When her best friend, Mina, is murdered, everyone thinks Sophie’s past addiction to Oxycontin is the cause. After a short stint in rehab, it’s up to Sophie to discover the truth behind Mina’s murder. With every step, Sophie comes closer to revealing all: about herself, about Mina, and about the secret they shared. “Part murder mystery, part forbidden romance, this lovely novel is both chilling and poignant … The nail-bitingly tense action kept me up reading until late in the night, and the thrilling conclusion didn’t disappoint,” said Emily Ring of Inklings Bookshop in Yakima, Washington.

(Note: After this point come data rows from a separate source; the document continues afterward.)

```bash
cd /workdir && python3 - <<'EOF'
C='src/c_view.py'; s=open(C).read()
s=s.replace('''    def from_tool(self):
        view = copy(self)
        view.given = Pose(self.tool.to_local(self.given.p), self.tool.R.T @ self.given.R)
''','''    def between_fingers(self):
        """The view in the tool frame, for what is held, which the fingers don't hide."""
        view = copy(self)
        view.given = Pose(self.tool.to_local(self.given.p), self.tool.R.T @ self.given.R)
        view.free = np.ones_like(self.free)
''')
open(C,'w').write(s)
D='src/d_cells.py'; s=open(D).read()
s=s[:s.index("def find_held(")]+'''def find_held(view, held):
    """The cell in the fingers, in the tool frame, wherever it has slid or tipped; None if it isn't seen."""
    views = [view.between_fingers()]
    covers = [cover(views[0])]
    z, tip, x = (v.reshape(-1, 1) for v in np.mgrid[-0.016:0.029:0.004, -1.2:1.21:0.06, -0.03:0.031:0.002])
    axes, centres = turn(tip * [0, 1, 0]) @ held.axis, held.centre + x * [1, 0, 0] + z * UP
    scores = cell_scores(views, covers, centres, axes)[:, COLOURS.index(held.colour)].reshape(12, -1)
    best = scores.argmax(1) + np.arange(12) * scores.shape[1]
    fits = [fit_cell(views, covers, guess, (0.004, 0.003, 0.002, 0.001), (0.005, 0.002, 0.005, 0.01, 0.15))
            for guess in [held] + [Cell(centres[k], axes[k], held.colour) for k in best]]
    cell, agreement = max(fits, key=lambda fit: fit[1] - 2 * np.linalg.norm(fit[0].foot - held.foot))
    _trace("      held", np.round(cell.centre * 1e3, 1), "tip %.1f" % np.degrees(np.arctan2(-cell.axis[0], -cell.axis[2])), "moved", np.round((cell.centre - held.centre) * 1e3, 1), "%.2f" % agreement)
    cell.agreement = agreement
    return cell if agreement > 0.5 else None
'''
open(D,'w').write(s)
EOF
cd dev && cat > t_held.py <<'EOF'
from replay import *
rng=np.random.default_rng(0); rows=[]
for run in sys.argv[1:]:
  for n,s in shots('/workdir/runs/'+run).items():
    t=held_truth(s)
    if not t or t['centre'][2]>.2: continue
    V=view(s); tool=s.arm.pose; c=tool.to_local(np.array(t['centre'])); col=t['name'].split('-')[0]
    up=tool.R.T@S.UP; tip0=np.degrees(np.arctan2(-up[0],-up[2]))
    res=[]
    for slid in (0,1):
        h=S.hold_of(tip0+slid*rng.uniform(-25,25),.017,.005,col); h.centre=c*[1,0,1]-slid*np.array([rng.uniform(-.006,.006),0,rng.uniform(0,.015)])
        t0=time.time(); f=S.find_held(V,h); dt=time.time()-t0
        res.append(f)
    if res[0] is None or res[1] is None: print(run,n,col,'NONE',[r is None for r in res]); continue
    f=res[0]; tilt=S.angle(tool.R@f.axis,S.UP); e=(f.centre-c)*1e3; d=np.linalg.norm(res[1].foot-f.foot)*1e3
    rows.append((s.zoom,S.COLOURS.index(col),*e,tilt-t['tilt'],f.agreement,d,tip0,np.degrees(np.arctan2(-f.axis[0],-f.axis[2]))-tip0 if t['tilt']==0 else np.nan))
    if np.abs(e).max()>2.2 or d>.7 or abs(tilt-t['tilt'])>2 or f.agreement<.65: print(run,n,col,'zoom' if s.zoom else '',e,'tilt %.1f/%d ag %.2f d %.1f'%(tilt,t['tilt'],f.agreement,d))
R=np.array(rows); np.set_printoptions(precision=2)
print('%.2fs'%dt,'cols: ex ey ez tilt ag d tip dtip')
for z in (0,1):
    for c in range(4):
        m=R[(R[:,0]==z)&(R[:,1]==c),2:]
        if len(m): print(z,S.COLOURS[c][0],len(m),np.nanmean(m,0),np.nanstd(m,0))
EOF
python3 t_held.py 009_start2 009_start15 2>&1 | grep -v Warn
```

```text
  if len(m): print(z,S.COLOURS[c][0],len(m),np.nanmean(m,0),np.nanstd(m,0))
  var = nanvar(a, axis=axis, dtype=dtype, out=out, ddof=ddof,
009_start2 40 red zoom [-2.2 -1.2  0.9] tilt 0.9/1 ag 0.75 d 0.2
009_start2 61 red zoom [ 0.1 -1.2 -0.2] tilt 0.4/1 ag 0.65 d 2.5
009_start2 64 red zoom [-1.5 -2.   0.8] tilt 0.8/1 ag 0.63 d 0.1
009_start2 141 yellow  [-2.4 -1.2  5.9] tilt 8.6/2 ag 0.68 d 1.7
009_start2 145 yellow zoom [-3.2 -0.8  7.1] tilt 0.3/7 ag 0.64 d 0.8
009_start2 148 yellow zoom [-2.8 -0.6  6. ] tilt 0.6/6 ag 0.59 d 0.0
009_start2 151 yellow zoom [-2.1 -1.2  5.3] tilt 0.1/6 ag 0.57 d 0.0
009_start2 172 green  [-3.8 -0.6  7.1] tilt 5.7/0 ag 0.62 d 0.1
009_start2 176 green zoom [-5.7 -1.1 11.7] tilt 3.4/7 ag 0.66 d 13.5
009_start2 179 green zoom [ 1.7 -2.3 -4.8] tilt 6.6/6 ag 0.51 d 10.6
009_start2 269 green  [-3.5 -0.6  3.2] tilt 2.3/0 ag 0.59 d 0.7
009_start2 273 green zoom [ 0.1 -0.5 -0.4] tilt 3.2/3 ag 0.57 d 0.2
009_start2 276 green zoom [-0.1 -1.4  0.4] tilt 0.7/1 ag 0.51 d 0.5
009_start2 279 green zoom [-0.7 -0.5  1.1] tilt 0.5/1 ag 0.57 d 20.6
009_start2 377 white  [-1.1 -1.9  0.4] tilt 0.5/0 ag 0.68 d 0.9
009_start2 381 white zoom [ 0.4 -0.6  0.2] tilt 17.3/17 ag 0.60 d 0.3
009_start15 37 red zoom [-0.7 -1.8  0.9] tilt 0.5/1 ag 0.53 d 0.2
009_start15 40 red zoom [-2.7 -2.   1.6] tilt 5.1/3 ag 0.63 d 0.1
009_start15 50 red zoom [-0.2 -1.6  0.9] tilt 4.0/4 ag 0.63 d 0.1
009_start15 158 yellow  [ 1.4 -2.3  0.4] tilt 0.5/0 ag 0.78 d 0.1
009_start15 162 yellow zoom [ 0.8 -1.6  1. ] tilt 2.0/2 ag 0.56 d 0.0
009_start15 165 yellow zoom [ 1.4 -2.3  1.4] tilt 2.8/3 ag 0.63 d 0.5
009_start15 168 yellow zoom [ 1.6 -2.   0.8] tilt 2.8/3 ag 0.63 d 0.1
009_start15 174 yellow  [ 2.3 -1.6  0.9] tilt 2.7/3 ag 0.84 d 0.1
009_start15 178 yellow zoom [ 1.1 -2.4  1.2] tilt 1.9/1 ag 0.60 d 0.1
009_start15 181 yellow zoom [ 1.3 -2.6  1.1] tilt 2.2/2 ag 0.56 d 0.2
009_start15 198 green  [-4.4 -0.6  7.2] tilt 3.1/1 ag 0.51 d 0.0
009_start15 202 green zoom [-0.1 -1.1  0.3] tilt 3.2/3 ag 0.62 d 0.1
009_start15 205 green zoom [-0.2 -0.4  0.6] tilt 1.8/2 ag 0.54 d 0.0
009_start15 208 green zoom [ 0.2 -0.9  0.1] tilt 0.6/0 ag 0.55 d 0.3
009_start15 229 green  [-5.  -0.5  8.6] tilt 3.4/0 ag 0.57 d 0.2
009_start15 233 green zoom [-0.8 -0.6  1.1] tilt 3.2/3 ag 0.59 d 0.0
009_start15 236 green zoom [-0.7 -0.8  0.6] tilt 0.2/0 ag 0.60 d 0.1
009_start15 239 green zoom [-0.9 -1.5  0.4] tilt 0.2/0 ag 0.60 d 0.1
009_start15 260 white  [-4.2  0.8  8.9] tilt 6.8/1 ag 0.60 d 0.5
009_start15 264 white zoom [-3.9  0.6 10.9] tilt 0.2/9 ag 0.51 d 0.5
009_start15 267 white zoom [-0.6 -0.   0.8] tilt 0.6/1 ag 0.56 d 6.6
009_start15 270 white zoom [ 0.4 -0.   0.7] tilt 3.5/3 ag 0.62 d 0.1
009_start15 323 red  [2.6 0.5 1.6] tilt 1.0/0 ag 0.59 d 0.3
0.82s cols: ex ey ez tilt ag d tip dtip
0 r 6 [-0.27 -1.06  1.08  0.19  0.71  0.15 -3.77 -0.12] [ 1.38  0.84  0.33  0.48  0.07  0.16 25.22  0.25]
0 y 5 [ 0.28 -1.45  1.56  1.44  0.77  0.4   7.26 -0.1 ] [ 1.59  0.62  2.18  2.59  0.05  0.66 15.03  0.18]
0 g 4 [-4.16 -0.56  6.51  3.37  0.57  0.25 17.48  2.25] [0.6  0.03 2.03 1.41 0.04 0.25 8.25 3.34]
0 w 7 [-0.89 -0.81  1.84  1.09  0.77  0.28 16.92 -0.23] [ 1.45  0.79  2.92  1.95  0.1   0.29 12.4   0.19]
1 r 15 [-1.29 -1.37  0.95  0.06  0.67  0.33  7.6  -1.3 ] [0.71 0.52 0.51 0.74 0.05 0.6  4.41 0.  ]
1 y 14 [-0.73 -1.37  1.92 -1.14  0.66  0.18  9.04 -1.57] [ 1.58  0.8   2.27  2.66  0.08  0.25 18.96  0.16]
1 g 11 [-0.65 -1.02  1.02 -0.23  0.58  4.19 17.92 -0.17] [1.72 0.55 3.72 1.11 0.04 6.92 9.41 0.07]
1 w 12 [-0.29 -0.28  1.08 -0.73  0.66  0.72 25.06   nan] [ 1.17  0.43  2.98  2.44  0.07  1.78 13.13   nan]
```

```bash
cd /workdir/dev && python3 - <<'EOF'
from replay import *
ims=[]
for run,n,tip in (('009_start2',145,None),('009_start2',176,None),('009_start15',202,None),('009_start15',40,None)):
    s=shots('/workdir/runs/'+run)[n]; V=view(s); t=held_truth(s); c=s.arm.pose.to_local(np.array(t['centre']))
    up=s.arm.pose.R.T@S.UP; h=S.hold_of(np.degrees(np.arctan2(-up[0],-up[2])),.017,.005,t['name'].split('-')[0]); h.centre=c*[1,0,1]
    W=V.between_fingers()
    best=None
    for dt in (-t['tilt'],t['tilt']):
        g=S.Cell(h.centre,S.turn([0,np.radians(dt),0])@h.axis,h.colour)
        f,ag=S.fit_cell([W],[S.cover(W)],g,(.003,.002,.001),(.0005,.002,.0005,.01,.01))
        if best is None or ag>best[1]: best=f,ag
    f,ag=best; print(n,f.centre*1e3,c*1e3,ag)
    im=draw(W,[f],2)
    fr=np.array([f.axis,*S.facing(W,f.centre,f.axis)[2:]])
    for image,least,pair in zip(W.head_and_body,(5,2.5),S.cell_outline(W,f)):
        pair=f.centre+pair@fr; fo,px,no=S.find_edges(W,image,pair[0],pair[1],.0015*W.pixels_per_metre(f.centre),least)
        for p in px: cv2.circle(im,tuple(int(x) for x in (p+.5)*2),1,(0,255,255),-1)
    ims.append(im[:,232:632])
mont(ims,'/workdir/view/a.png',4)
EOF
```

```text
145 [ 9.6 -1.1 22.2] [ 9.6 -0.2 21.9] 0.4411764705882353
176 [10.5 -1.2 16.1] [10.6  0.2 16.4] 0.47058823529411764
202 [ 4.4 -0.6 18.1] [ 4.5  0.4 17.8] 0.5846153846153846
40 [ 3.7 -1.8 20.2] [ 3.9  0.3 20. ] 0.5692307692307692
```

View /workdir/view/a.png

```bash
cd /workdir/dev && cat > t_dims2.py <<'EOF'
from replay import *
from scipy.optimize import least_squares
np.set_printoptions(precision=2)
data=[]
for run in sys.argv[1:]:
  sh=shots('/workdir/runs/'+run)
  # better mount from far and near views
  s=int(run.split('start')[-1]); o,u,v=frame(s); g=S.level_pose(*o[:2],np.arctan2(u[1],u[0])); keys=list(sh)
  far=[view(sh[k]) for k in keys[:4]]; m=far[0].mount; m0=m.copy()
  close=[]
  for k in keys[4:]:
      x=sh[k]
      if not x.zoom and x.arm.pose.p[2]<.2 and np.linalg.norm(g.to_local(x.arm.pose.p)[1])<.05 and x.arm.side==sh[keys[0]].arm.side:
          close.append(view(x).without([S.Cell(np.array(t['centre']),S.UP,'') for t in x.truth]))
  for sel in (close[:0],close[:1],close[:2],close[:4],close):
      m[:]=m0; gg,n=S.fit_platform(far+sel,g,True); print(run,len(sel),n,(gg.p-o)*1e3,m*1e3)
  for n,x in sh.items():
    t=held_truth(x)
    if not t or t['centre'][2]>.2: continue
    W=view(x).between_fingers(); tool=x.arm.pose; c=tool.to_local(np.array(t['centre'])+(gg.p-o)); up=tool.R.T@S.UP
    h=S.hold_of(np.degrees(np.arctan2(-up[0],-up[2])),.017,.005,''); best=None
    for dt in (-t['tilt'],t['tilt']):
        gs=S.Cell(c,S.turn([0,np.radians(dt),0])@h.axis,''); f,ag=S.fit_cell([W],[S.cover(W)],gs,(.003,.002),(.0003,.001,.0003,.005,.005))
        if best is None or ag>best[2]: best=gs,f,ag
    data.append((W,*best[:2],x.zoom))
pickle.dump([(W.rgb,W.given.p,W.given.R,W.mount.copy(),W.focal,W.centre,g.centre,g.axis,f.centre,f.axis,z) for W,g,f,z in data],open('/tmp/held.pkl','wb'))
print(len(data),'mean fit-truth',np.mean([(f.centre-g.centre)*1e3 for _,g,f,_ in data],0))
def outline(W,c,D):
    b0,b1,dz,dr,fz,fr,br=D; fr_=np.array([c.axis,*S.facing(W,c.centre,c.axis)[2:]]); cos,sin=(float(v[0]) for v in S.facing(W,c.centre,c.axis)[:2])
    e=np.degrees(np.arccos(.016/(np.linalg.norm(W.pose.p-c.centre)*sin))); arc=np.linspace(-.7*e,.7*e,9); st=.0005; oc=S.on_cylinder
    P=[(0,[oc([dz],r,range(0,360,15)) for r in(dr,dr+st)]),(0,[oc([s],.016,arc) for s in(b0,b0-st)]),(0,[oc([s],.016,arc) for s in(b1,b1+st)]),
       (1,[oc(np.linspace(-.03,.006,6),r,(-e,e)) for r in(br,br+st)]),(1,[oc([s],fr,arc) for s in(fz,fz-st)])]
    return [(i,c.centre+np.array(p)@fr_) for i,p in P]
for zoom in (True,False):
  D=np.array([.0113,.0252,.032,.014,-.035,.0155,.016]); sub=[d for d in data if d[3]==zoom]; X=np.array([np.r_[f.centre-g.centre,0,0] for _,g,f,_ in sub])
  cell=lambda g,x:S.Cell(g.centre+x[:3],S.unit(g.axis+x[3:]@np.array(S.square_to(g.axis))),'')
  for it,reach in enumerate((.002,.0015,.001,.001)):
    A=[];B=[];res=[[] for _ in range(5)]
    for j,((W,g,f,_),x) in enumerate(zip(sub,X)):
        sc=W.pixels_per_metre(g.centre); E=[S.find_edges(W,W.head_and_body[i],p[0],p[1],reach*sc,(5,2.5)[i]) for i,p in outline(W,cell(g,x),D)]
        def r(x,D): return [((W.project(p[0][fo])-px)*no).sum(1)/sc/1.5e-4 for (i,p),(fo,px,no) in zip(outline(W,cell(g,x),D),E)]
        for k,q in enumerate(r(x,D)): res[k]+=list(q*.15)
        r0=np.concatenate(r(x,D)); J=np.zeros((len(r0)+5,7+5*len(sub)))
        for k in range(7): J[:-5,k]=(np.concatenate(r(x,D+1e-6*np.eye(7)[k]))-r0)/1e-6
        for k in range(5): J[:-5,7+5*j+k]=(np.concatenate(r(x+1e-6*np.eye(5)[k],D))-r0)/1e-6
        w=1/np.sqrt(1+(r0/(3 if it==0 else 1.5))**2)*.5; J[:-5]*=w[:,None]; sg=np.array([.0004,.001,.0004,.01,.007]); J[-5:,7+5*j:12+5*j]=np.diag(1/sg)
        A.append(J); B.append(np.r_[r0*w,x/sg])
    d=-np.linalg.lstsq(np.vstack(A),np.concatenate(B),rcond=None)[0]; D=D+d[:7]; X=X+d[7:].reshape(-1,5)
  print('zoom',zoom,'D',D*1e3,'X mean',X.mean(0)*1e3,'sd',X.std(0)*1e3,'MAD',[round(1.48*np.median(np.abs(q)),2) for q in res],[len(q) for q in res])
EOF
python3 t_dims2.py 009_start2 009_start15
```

What inspired you to write this book?
Tess Sharpe: Far From You didn’t really have a core inspiration. It was more of a bunch of things I knew I wanted to write about, and when I put them together in my brain blender, Sophie and Mina came out. My only clear notion was I wanted to write about the different kinds of love: how messy it can get, how it twists you up and screws you over, how complicated and painfully joyous it can be, and how love can mirror — and sometimes be as harmful as — addiction.
What advice would you give a young adult interested in writing?
TS: The two obvious things: read a lot and write a lot. I’d also say: Live a lot. Love a lot. Do a lot. Feel and rage and cry and laugh and keep yourself open to possibilities and change. It’ll inform your work.
What is your earliest memory related to reading?
TS: Sitting on the arm of my Gramz’s Lay-Z-Boy, listening to her read me The Moffats by Eleanor Estes out loud. I was probably six or seven. She read me the opening sentence of the book and then turned to me and said: “Tess, you must always start your stories with something attention grabbing.” It’s still the best writing advice I’ve ever gotten.
Why do you think Young Adult fiction is so important?
TS: YA is such a transformative category. There is no other time in a person’s life when fiction can change you the way it can when you’re young — when it can leave its mark on you so deeply that it can save your life. Finding yourself and your strength in other people’s words tells you that it’s gonna be okay, that other people feel this way, go through this and survive, so you can, too. That’s a powerful thing to have at any age, but especially as a teen, when it can feel like the entire world is working against you, not with you.
You blog about women and LGBT rights and YA fiction. Do you feel that women and LGBT are equally and accurately portrayed in YA?
TS: I think we’re making progress, but, as in society, there’s a lot of room for improvement, acceptance, expansion, and diversity of characters, cultures, and situations. There are still a lot more books about gay boys than gay girls, and definitely not enough books exploring the teen trans experience. It’d be great to see more books featuring non-binary or genderqueer characters, as well as asexual and bisexual characters. Representation matters, and every kind of teen deserves to be able to find a character like them in the YA section. I do consider myself lucky, though — I was a teenager when a lot of the groundbreaking LGBT books came out by authors like Malinda Lo, Brent Hartinger, Julie Anne Peters, and Alex Sanchez. To be able to see the expansion of LGBT YA in the last decade has been wonderful.
If you were a bookseller, is there a book you would say YA readers just have to read?
TS: Okay, I’m gonna cheat and name two: I Am the Messenger by Markus Zusak and Speak by Laurie Halse Anderson.
If you were stranded on a desert island, what three titles would you want to have with you?
TS: A Town Like Alice by Nevil Shute, The Princess Diaries (Book 1) by Meg Cabot, and I Am The Messenger by Markus Zusak.
Are you working on anything now?
TS: I am hard at work on my second book for Hyperion, but I’m not sure if I’m allowed to tell y’all what it’s about yet!